Today every lost gardener has all around them the Sower’s seeds taking root and growing up into offspring of the life-giving tree. Some have no intention of making any trek to anywhere they can’t see. The fruit they eat now is good enough for them. They resist the claim that there is an actual Garden where the Sower, the Spirit, and the Son all live. They cling to the notion that what they have is all there is. As they taste the fruit, some detest it, preferring their own food processed by human initiative. Others love it, but instead of following the Sower’s trail back to its origin, they dare to clone the fruit – content to remain where they are to eat their own facsimiles of them – man-made replicas. Still others are so crazy for it that they crave the fruit from the original tree, make their way back to the Sower’s Garden, and enjoy him and the lavish abundance of Paradise forever.

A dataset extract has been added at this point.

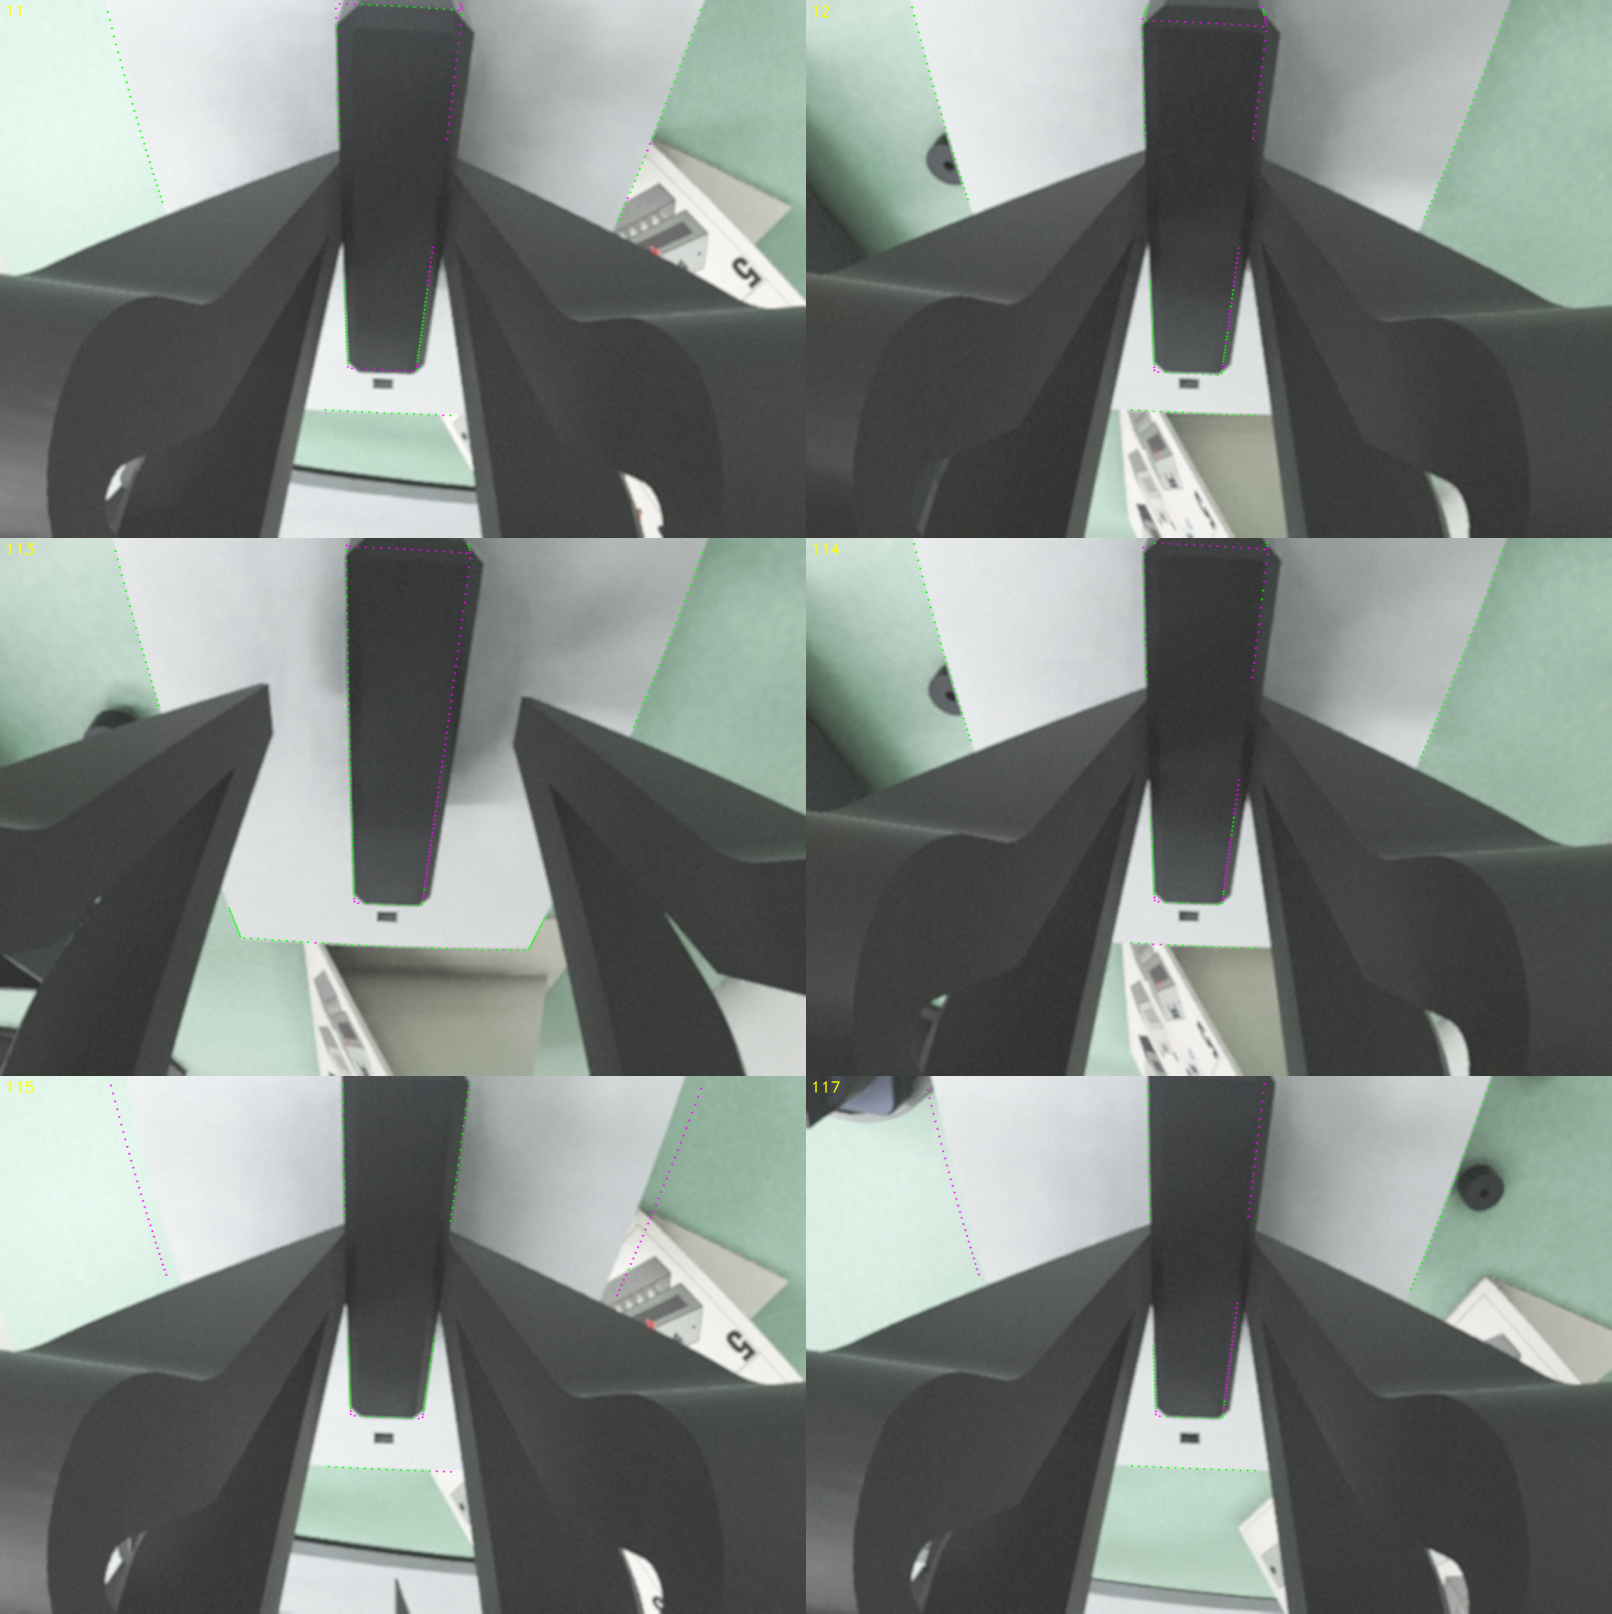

The Sower strategized that as people came home to the Garden they would become part of the glad errand to reach others with the news about the free access to the life-giving fruit in the Sower’s Garden. “Be sowers!” he told them. The job of these “sub-sowers” would be to partner with the Sower, Son, and Spirit, and carry with them full supplies of seed to scatter throughout the world in fields all around them. These redeemed gardeners would become essential in the Sower’s strategy to beckon lost gardeners back to Paradise.
People who taste the fruit tend to develop a hunger for more than a sample, and often wonder where they can get more. The trees that grow from the Sower’s seed don’t have inscriptions on them explaining the whole story of the Sower. That’s where the sub-sowers come in. Their job is to give them more than a taste and compel them to go back with them to meet the Sower in his Garden.
Though their role is central, the Sower doesn’t leave them to do all the work. He’s never ceased his own relentless seed-scattering effort in every part of the world, copiously sowing seed, the Spirit furiously blowing on it to spread it far and wide. He precedes his sowers, sowing his own seed, which grows into trees from which people everywhere pick luscious fruit. Many take such delight in it that they become curious about its origin and develop a hunger for more. And so, oftentimes when his sub-sowers show up to plant their seed, in some places his prevenient work has been so effective that they find people already on their way back to the Garden and need only employ little effort to induce people to come all the way home. Their work is little more than a simple confirmation of what people already knew in their heart about the Sower and his Garden. They’ve tasted and they’ve seen that the fruit is good and they want more.
So today it brings a smile to the Sower’s face as he observes the continuum of people tasting his fruit, being enticed toward its source, his sub-sowers on a co-mission with him to show and tell about him and his Garden, leading people one by one on the happy trek in the direction of Paradise!